7. A un così abbondante allestimento di materiali tenne dietro l'invenzione ingegnosa di indumenti. Si diffusero dunque varie forme di abbigliamento: in primo luogo per coprire, poi per ornare gli uomini; anzi, per uno sfoggio di vanità, dal momento che subentrò l'ambizione. Dei capi di vestiario, una parte ha carattere esclusivamente nazionale: essi non sono adottati presso altri popoli. Alcuni, però, sono comuni a più luoghi, essendo utili a tutti. Fra questi il pallio, benché innanzitutto greco, almeno per il nome è ormai latino. L'uso di tale vestito fece il suo ingresso insieme al nome corrente. E lo stesso che intendeva precludere Roma ai greci, già vecchio avendo appreso il loro alfabeto e la loro lingua, quel Catone che durante la sua magistratura lasciava scoperta una spalla 19, volse così i suoi favori ai Greci non meno che se avesse indossato il pallio.
1. Ora, se la romanità è salvezza universale, perché pendete a oltranza dalla parte dei greci, adottando costumi sconvenienti? Se le cose stanno altrimenti, a quali popoli - in province che conobbero più validi esercizi e che la natura rese meglio idonee al cimento del lavoro dei campi - avete attinto la passione per le palestre? Essa, si sa, fa invecchiare male e sfianca a vuoto. Così pure, da chi avete appreso l'uso di spalmarsi di fango, il rotolarsi nella polvere, e una dieta povera di liquidi 20? Da dove alcuni numidi, peraltro chiomati di code equine, hanno preso l'abitudine di farsi radere fino al cuoio capelluto, lasciando intonso solo il vertice del capo? Da dove provengono, presso uomini villosi e irsuti, la resina per la depilazione delle gambe e la pinza che svelle i peli dal mento? Ed è sorprendente che innovazioni del genere non siano accompagnate dall'adozione del pallio. Ad esso si addice tutta questa roba asiatica. Cosa hai a che vedere, tu Libia o Europa, con tali raffinatezze da atleti, delle quali prima ignoravi la pratica e il costume? Veramente, in effetti, non si vede quale convenienza ci sia nel depilarsi come fanno i greci, piuttosto che nel vestirsi alla greca.

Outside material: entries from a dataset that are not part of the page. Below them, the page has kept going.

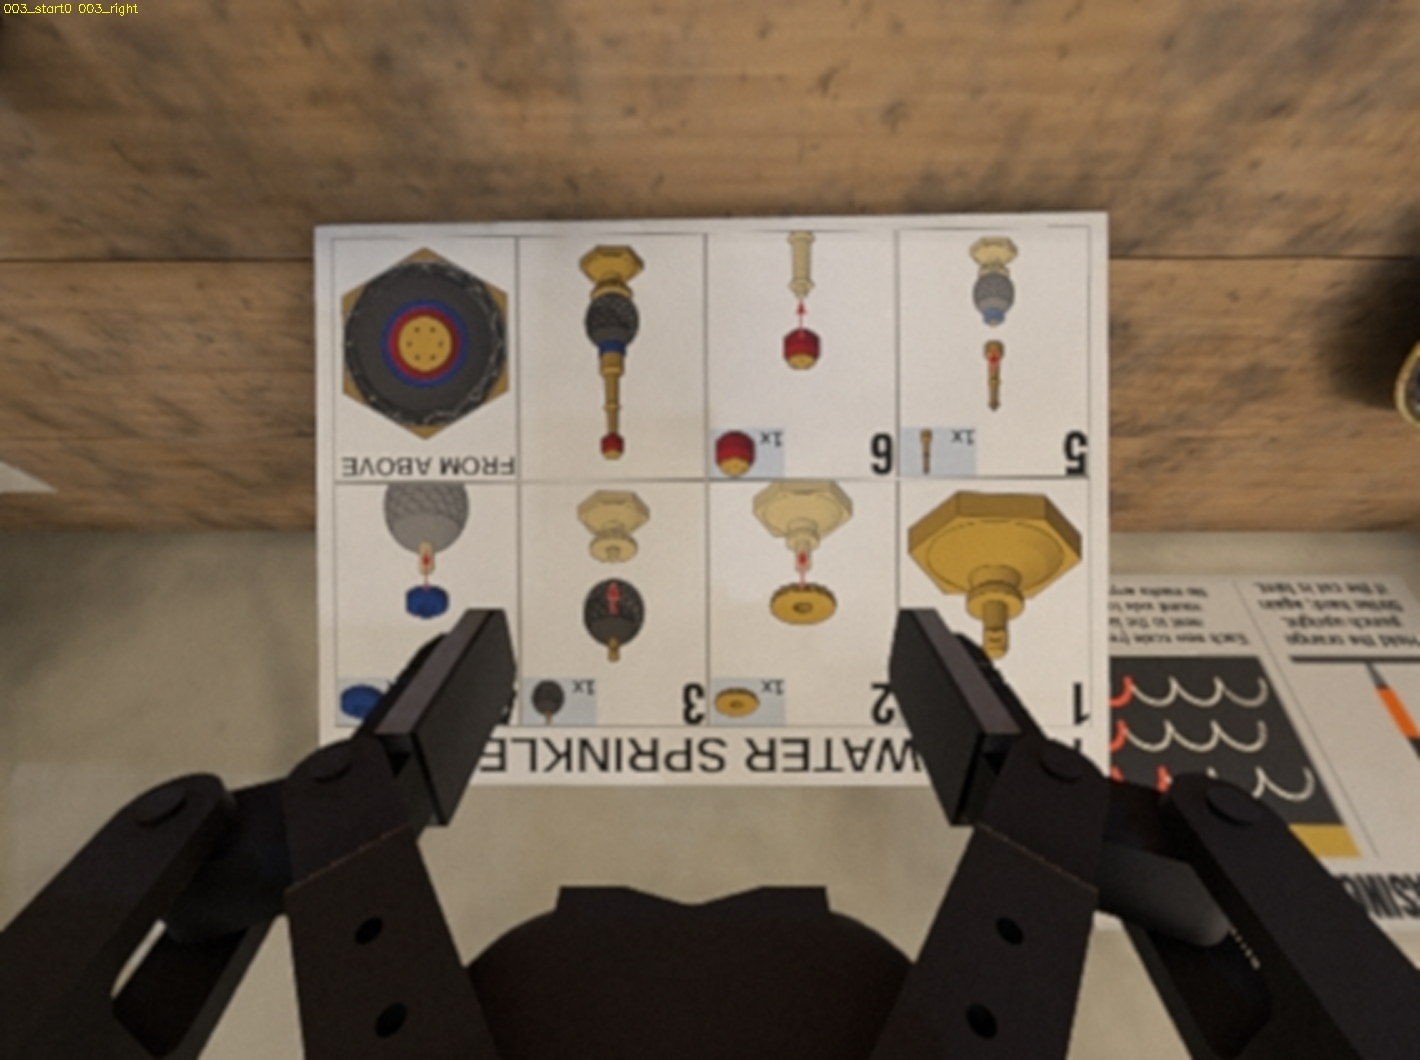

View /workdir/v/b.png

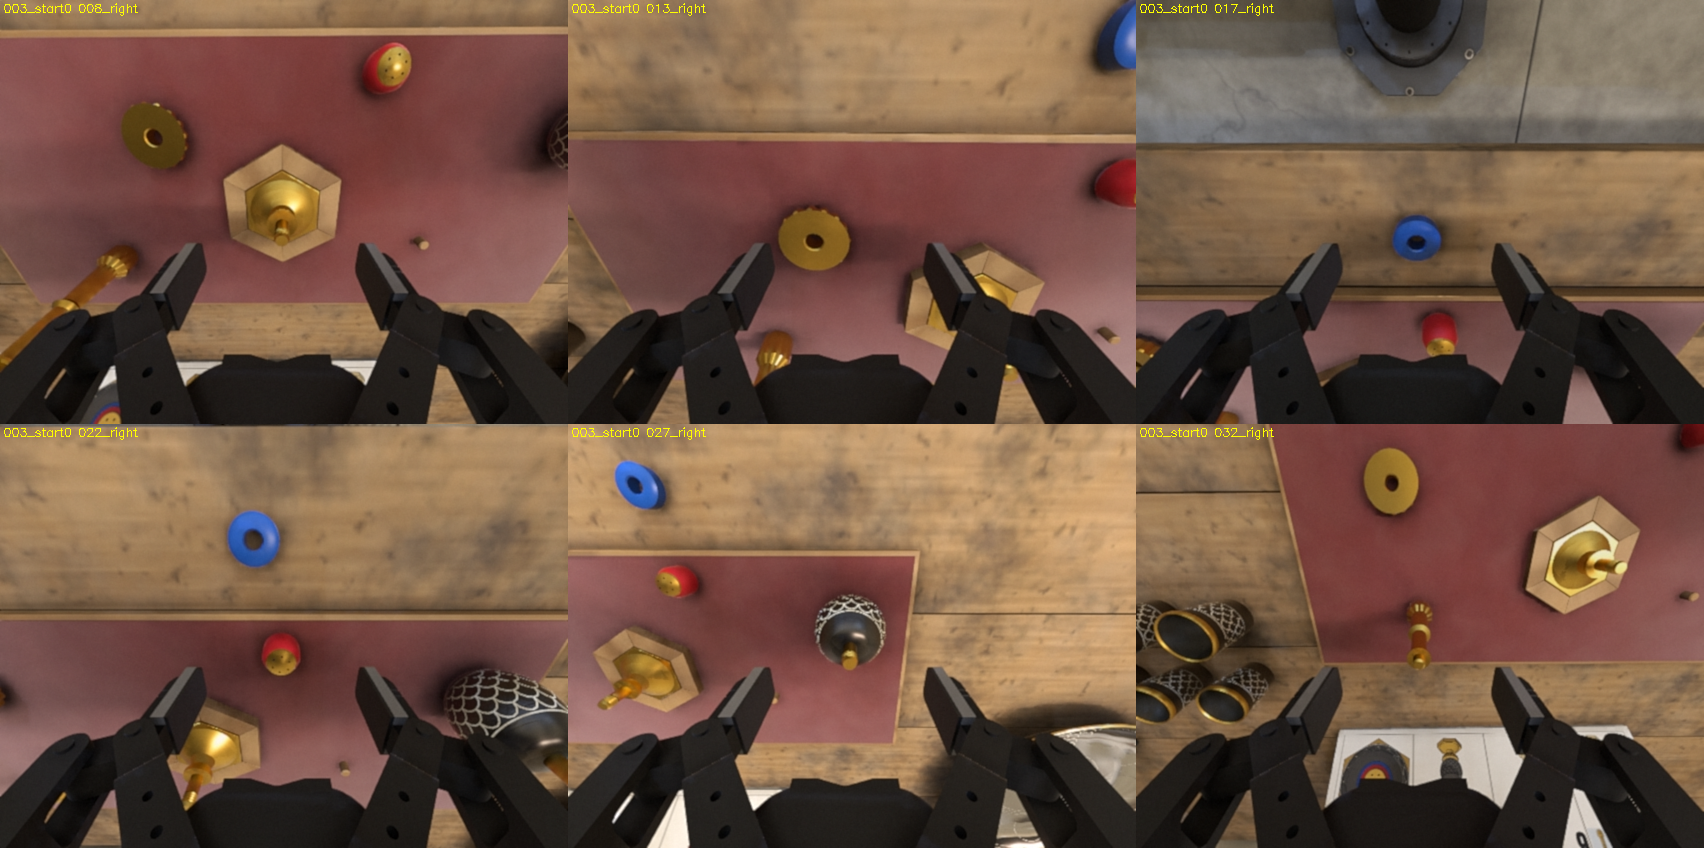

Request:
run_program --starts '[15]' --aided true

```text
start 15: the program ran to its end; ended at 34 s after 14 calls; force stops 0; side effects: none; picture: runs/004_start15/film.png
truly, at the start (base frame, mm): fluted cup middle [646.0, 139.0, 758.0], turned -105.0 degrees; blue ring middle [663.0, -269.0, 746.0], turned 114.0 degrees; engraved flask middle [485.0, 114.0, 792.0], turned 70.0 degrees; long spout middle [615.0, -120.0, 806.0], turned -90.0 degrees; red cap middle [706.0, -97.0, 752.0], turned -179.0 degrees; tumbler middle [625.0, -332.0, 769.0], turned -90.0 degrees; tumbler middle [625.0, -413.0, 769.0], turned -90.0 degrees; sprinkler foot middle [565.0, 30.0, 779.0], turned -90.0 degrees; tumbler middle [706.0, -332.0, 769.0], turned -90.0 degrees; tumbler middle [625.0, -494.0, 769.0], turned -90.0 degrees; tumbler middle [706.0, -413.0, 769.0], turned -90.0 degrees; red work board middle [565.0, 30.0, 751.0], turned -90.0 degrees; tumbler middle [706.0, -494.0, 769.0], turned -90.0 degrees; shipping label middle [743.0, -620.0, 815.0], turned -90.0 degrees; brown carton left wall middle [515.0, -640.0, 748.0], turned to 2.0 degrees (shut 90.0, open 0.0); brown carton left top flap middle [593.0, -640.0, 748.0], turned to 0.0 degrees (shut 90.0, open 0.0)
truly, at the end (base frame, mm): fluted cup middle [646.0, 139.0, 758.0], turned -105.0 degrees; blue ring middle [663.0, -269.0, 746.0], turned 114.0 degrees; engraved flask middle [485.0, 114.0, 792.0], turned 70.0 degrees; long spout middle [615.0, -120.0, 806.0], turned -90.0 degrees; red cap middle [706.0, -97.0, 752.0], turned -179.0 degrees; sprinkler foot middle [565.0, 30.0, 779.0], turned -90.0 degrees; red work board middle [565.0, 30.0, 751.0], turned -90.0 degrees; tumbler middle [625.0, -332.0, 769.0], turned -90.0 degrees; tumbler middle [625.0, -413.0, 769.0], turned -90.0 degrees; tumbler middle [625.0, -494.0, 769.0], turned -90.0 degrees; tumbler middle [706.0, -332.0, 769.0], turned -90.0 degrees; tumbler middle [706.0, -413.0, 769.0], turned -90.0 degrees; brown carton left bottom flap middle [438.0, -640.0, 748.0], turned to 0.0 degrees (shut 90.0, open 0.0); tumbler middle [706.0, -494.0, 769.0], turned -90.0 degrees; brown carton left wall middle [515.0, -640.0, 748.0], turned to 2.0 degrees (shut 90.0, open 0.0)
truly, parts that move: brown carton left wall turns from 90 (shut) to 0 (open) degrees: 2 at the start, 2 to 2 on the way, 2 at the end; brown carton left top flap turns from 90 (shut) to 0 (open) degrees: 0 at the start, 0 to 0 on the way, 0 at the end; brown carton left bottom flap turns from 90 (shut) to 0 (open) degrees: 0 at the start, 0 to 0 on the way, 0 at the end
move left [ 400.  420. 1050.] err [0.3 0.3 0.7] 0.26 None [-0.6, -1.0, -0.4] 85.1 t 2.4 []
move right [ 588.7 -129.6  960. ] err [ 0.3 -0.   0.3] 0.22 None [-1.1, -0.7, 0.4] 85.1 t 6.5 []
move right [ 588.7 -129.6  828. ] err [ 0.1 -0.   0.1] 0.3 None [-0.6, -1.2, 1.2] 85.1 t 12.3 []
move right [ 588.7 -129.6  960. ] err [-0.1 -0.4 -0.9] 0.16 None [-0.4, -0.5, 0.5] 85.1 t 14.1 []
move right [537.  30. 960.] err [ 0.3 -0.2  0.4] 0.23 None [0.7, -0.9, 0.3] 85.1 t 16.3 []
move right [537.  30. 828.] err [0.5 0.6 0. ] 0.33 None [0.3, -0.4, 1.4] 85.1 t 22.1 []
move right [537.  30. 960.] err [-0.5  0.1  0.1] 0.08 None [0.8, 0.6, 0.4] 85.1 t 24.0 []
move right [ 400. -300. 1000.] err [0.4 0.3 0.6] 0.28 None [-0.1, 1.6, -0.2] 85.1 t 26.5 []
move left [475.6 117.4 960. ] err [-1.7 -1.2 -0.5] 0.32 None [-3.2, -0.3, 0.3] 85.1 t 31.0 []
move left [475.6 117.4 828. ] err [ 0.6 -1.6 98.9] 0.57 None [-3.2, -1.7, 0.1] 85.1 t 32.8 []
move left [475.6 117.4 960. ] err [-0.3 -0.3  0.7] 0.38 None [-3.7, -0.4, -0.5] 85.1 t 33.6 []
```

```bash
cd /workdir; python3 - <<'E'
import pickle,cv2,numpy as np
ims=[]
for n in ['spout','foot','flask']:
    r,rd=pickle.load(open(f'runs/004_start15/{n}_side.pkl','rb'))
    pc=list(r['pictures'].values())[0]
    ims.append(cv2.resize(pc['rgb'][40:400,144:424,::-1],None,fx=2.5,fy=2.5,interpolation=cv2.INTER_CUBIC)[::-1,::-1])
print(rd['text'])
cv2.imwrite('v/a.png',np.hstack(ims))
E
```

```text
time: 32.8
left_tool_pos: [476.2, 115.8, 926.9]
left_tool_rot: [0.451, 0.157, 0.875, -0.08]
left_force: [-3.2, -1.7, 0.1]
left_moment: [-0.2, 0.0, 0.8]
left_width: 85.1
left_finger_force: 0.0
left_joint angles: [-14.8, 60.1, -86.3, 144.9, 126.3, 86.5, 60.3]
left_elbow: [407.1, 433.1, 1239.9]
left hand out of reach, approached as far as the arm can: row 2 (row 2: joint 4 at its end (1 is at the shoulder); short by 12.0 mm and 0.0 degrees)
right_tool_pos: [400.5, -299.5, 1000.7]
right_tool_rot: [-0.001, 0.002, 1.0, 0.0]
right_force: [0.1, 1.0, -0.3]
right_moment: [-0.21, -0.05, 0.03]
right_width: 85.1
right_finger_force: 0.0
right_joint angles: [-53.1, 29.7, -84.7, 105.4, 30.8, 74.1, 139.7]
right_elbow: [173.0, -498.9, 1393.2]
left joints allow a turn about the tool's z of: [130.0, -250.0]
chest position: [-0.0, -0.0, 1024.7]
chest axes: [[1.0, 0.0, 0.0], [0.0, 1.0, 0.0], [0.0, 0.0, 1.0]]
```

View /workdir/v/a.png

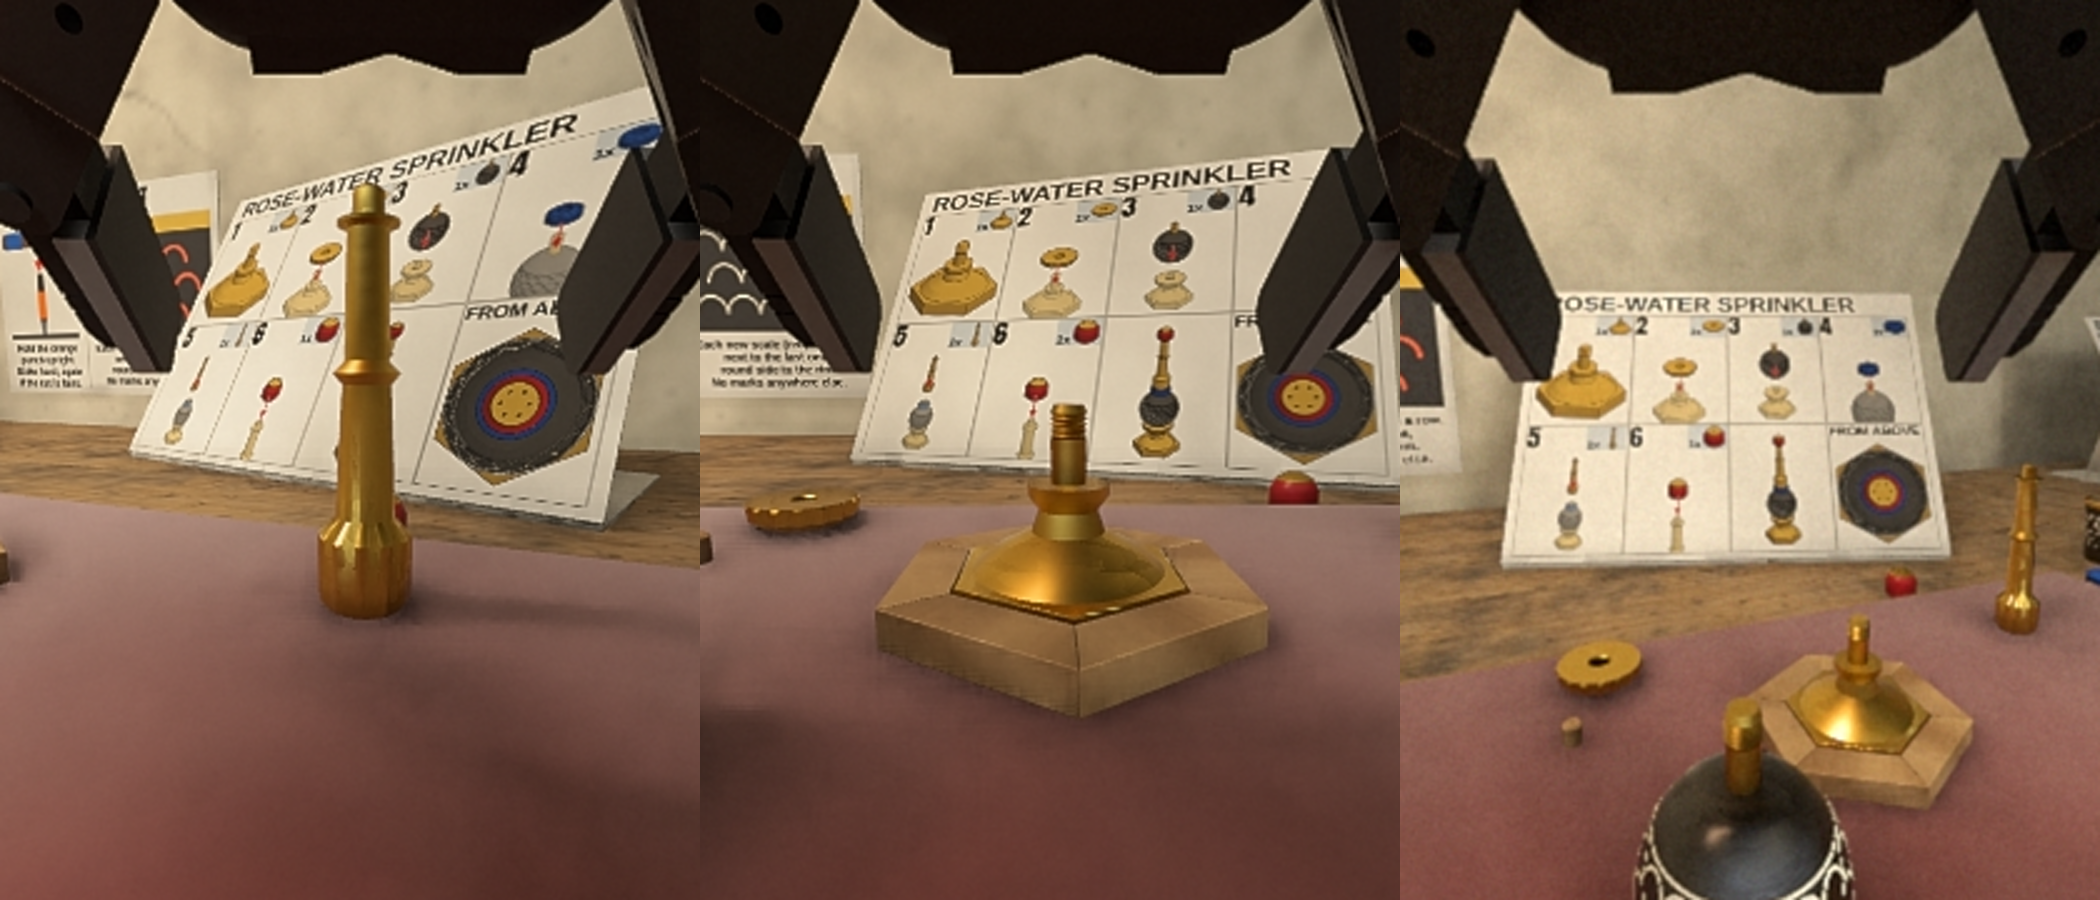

2. Alla fin fine mutare abito sarebbe quasi una colpa, se invece che una consuetudine si pretendesse di cambiare la natura. Ci corre abbastanza tra il rispetto del nostro tempo e la religione dovuta a Dio. La moda sia pure fedele al proprio tempo, la natura a Dio. [Achille], l'eroe di Larissa, agì contro natura travestendosi da ragazza: lui allevato con midollo di fiere (da qui anche l'origine del nome, per il fatto che le sue labbra non avevano conosciuto il gusto delle mammelle 21), lui educato in una scuola rocciosa, presso un maestro montanaro, silvestre e mostruoso. Si sarebbe potuto tollerare ciò a proposito di un ragazzo, e compatire l'apprensione di sua madre. Ma già peloso, certo avendo di nascosto sperimentato la propria virilità con alcuna, sopportò di portare la stola, di acconciarsi i capelli, di truccarsi l'incarnato, di atteggiarsi davanti allo specchio, di ornare il collo, perfino di forarsi femminilmente l'orecchio. Con questo particolare, continua a essere raffigurarto da una statua nei pressi del Sigeo. Senza alcun dubbio, egli fu poi guerriero. Infatti, la necessità gli rese il suo sesso. Aveva squillato il segnale della battaglia. Le armi erano a portata di mano. Si dice che lo stesso ferro attragga il maschio. Del resto, se si fosse ostinato a fare la verginella dopo un simile incitamento, avrebbe potuto pure convolare a nozze. Ecco dunque il mutamento e, in verità, un doppio portento: da uomo a donna e, subito dopo, da femmina a maschio. In realtà, non si sarebbe dovuto prima negare la verità, né successivamente palesare il sotterfugio. Entrambi i modi di cambiare rappresentarono un male. Nel primo caso, contro la natura; nel secondo, a discapito della propria salvezza.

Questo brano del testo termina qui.